En attendant la nuit, drame fantastique franco-belge réalisé et coscénarisé par Céline Rouzet, 2023. Prix spécial du jury lors du 31e Festival international du film fantastique de Gérardmer. Avec Mathias Legoût Hammond, Élodie Bouchez et Céleste Brunnquell.

Thèmes

Bouc émissaire, exclusion, mimésis.

Ce premier long-métrage de fiction de la réalisatrice et scénariste française Céline Rouzet peut être lu au sens littéral ou, peut-être de manière plus profonde, au sens métaphorique.

 

  1. En première intention, il s’agit bien entendu d’une nouvelle histoire de vampire.
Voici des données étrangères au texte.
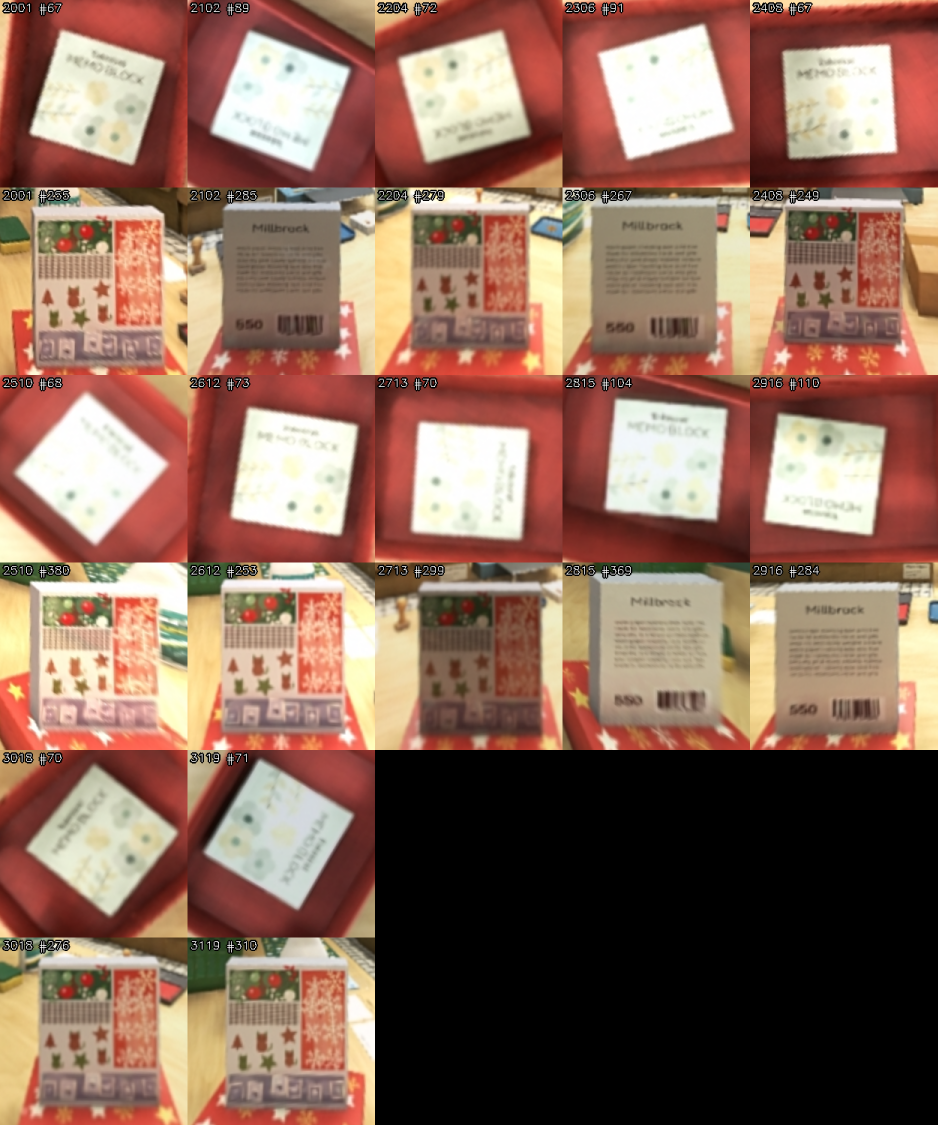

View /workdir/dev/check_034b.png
Certes, ce genre très arpenté n’a rien de nouveau, même dans le cinéma français, qui peut en offrir des versions dramatique (par exemple, Les morsures de l’aube, Antoine de Caunes, 2001) ou comique (par exemple, Dracula père et fils, Edouard Molinaro, 1976). Il n’est pas non plus original de se centrer, contre les sauveteurs anti-vampires (par exemple, Buffy contre les vampires, série télévisée américaine de 7 saisons et 144 épisodes, Joss Whedon, 1997-2001), sur les vampires et leurs familles versus leurs ennemis qui, dès lors, se transforment en bourreaux (par exemple, Twilight, saga de 5 films qui est d’abord une série de romans de Stephenie Meyer, 2008-2012). Enfin, il n’est même pas inédit d’en souligner le caractère tragique de l’être-vampire, voire de le déconstruire. C’est ainsi que Entretiens avec un vampire (Neil Jordan, 1994) s’y était essayé en retournant le don d’immortalité en malédiction.

En revanche, il est neuf de totalement dés-héroïser le vampire, au point d’en faire une maladie qui, dès l’origine (lors de la première têtée, le bébé ne boit pas le lait de sa mère, mais son sang), exclut pathologiquement le porteur et socialement sa famille. Et de reconduire cette pathologie à une telle marque d’infamie que En attendant la nuit ne la nomme jamais. Cette anomalie suscite dès lors une résilience systémique au sein de cette famille contrainte de se déplacer et de s’adapter en permanence : chez Laurence qui doit s’affronter à la crainte d’être prise en flagrant délit de vol de poche de sang ; chez Georges qui, privé de toute vie sociale jusqu’à tirer les rideaux de la maison, ne cesse de multiplier les gestes de tendresse à l’égard de son aîné ; chez Lucie la bien nommée qui garde toute sa fraîcheur et sa complicité avec ce frère inquiétant ; et bien sûr chez Philémon qui doit lutter sans cesse contre les multiples pulsions qui montent en lui, celles de Tanathos (« C’est plus fort que moi ») qui le bestialisent (« Ne refais jamais ça. On dirait un animal ») ou celles d’Érôs qui l’incitent et l’invitent à dangereusement transgresser les interdits lui permettant de survivre sinon de vivre. Ce qui est vrai individuellement l’est aussi systémiquement. Les deux parents doivent constamment renouveler leur confiance mutuelle : leur adolescent a-t-il ou n’a-t-il pas vampirisé la voisine qui fut sauvée sur une bien étrange intuition et a coagulé de manière encore plus bizarre ? L’énigme ne sera pas tranchée, engageant le spectateur à opter : éprouver le doute ou entrer dans la confiance.

 

  1. Mais c’est la lecture métaphorique la plus enrichissante et la plus émouvante. En scrutant avec empathie la marginalité douloureuse d’un adolescent en attente d’une chaleur bienfaisante qui n’est pas que solaire, Céline Rouzet touche à l’universel : l’appel à une vie communautaire qui se refuse aux réactions immunitaires. Elle plaide pour la différence et condamne le même.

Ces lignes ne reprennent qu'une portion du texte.